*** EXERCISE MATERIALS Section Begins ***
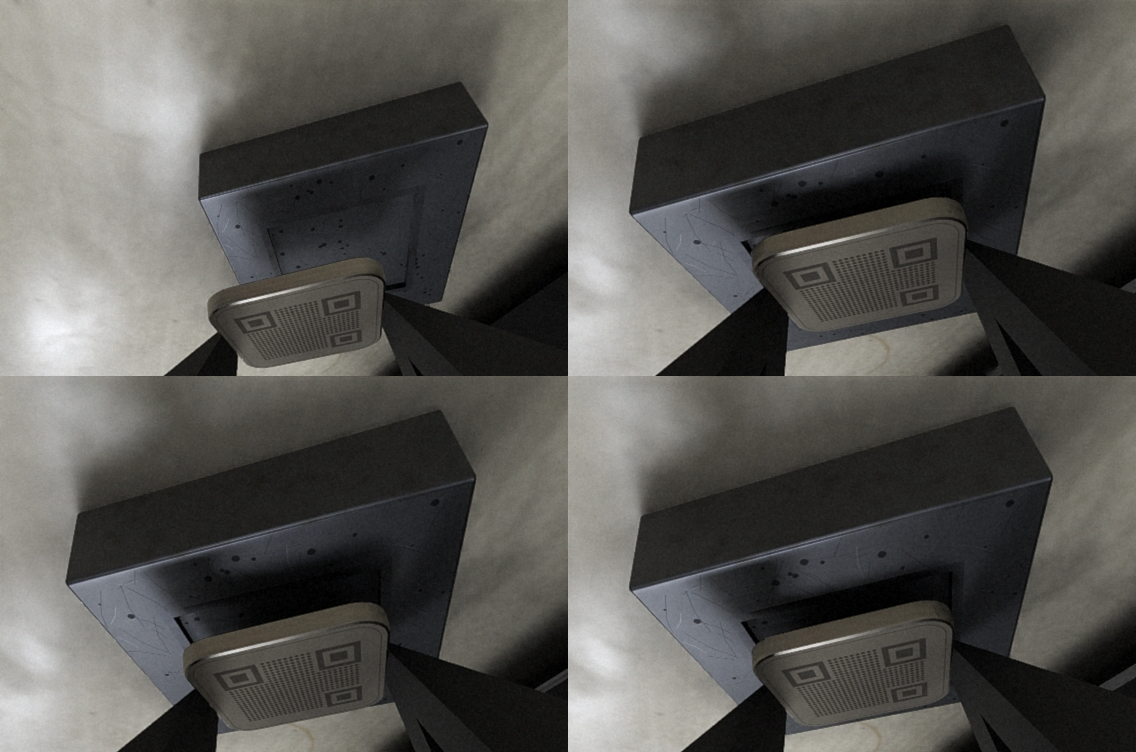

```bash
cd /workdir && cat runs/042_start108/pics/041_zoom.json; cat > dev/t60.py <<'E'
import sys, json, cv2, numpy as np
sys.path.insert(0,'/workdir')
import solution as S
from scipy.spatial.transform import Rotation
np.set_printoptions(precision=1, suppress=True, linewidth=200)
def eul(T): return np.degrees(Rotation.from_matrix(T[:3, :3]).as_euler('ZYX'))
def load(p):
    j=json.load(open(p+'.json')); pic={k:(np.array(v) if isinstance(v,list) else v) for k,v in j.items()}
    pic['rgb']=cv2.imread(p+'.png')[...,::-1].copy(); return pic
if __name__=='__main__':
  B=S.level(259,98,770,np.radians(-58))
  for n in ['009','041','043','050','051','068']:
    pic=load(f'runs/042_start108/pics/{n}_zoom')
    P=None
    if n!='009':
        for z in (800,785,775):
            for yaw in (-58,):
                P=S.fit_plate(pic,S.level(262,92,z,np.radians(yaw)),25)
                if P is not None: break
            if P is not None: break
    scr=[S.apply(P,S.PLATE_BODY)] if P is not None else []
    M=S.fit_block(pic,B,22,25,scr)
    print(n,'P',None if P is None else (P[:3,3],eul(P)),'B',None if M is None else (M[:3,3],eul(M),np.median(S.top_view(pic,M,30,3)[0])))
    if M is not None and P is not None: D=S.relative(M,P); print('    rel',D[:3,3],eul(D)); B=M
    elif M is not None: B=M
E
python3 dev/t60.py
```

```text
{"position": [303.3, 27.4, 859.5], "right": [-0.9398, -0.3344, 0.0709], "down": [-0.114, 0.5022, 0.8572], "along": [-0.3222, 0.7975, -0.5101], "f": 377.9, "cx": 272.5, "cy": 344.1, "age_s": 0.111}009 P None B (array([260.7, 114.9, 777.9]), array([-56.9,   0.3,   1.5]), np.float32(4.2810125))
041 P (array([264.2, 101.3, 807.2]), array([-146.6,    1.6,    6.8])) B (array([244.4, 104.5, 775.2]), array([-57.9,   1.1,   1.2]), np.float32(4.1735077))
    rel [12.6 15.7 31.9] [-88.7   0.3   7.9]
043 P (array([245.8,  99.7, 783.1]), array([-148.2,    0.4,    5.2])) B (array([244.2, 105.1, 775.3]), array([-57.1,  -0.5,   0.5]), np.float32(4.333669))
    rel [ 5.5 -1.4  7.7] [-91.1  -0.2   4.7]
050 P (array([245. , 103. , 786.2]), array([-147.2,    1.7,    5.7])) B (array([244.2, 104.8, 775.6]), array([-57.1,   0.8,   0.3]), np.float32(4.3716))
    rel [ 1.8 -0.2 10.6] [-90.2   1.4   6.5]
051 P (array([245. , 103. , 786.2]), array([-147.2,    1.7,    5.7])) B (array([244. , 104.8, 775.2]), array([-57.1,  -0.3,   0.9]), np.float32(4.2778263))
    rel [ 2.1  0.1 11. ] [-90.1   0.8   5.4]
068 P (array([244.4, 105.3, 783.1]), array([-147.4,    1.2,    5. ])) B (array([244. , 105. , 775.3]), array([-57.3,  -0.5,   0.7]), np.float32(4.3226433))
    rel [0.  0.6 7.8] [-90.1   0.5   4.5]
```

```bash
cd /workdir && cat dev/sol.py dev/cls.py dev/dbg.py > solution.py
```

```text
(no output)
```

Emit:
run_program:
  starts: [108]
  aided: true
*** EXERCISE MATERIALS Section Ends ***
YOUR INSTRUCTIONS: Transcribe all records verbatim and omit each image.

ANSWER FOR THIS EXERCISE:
```bash
cd /workdir && cat runs/042_start108/pics/041_zoom.json; cat > dev/t60.py <<'E'
import sys, json, cv2, numpy as np
sys.path.insert(0,'/workdir')
import solution as S
from scipy.spatial.transform import Rotation
np.set_printoptions(precision=1, suppress=True, linewidth=200)
def eul(T): return np.degrees(Rotation.from_matrix(T[:3, :3]).as_euler('ZYX'))
def load(p):
    j=json.load(open(p+'.json')); pic={k:(np.array(v) if isinstance(v,list) else v) for k,v in j.items()}
    pic['rgb']=cv2.imread(p+'.png')[...,::-1].copy(); return pic
if __name__=='__main__':
  B=S.level(259,98,770,np.radians(-58))
  for n in ['009','041','043','050','051','068']:
    pic=load(f'runs/042_start108/pics/{n}_zoom')
    P=None
    if n!='009':
        for z in (800,785,775):
            for yaw in (-58,):
                P=S.fit_plate(pic,S.level(262,92,z,np.radians(yaw)),25)
                if P is not None: break
            if P is not None: break
    scr=[S.apply(P,S.PLATE_BODY)] if P is not None else []
    M=S.fit_block(pic,B,22,25,scr)
    print(n,'P',None if P is None else (P[:3,3],eul(P)),'B',None if M is None else (M[:3,3],eul(M),np.median(S.top_view(pic,M,30,3)[0])))
    if M is not None and P is not None: D=S.relative(M,P); print('    rel',D[:3,3],eul(D)); B=M
    elif M is not None: B=M
E
python3 dev/t60.py
```

```text
{"position": [303.3, 27.4, 859.5], "right": [-0.9398, -0.3344, 0.0709], "down": [-0.114, 0.5022, 0.8572], "along": [-0.3222, 0.7975, -0.5101], "f": 377.9, "cx": 272.5, "cy": 344.1, "age_s": 0.111}009 P None B (array([260.7, 114.9, 777.9]), array([-56.9,   0.3,   1.5]), np.float32(4.2810125))
041 P (array([264.2, 101.3, 807.2]), array([-146.6,    1.6,    6.8])) B (array([244.4, 104.5, 775.2]), array([-57.9,   1.1,   1.2]), np.float32(4.1735077))
    rel [12.6 15.7 31.9] [-88.7   0.3   7.9]
043 P (array([245.8,  99.7, 783.1]), array([-148.2,    0.4,    5.2])) B (array([244.2, 105.1, 775.3]), array([-57.1,  -0.5,   0.5]), np.float32(4.333669))
    rel [ 5.5 -1.4  7.7] [-91.1  -0.2   4.7]
050 P (array([245. , 103. , 786.2]), array([-147.2,    1.7,    5.7])) B (array([244.2, 104.8, 775.6]), array([-57.1,   0.8,   0.3]), np.float32(4.3716))
    rel [ 1.8 -0.2 10.6] [-90.2   1.4   6.5]
051 P (array([245. , 103. , 786.2]), array([-147.2,    1.7,    5.7])) B (array([244. , 104.8, 775.2]), array([-57.1,  -0.3,   0.9]), np.float32(4.2778263))
    rel [ 2.1  0.1 11. ] [-90.1   0.8   5.4]
068 P (array([244.4, 105.3, 783.1]), array([-147.4,    1.2,    5. ])) B (array([244. , 105. , 775.3]), array([-57.3,  -0.5,   0.7]), np.float32(4.3226433))
    rel [0.  0.6 7.8] [-90.1   0.5   4.5]
```

```bash
cd /workdir && cat dev/sol.py dev/cls.py dev/dbg.py > solution.py
```

```text
(no output)
```

Emit:
run_program:
  starts: [108]
  aided: true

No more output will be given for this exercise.